Brazil's trade surplus of $6.16 billion in September, 38 percent more than last year, due to its weak currency has led to fewer containers and vessel space that could ship coffee cargoes out of its ports.
The pandemic has caused a 40 percent drop in the country's currency, the real, leading to a deluge of exports of much cheaper Brazilian goods and a sharp decrease in imports.
The weak currency allows Brazilian farmers to receive more reals in dollar-denominated trade, prompting them to rush in selling their crops, boosting exports.

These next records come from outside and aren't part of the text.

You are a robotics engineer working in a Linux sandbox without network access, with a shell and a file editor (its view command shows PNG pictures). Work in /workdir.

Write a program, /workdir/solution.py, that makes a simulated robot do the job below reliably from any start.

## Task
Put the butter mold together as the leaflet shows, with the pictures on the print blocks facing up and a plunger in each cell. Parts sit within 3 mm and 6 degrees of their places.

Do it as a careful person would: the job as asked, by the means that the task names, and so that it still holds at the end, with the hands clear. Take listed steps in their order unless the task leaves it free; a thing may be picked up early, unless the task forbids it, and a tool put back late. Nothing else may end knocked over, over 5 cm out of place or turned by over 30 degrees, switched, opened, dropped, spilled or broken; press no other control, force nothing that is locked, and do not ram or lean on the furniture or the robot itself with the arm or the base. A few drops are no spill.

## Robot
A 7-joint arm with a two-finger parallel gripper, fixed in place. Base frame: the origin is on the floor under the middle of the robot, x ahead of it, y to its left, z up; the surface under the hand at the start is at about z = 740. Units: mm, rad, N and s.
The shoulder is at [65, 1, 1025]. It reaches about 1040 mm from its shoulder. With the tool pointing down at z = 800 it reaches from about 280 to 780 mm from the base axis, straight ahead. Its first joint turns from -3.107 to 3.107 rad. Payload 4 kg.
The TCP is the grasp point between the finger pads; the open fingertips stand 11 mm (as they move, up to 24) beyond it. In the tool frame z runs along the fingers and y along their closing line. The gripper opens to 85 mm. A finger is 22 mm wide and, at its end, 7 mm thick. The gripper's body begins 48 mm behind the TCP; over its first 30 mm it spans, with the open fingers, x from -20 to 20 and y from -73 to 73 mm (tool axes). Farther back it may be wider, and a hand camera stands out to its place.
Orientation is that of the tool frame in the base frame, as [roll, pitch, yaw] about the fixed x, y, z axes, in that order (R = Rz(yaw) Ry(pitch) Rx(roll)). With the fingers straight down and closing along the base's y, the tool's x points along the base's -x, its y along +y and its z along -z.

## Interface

The result was an imbalance of nearly 80,000 boxes in Brazil in August, with around 251,000 containers leaving the country and only 172,000 arriving.
By contrast, in January, 216,000 boxes arrived and 201,000 left.
Consequently, it is not currently feasible to export Brazilian coffee promptly, which can only be done at a higher cost.
Shipping companies such as Maersk and MSC are fully-booked in Brazil, with no more room for shipments in October.
Maersk said it was working to improve container availability.
Julian Thomas, general manager for Maersk East Coast South America, said that with the coffee sector is entering into the peak season, it is highly-important for producers to have the vision when to move stocks in advance.
With cargoes from Brazil taking longer to arrive, global coffee merchants may need to source supplies from other countries.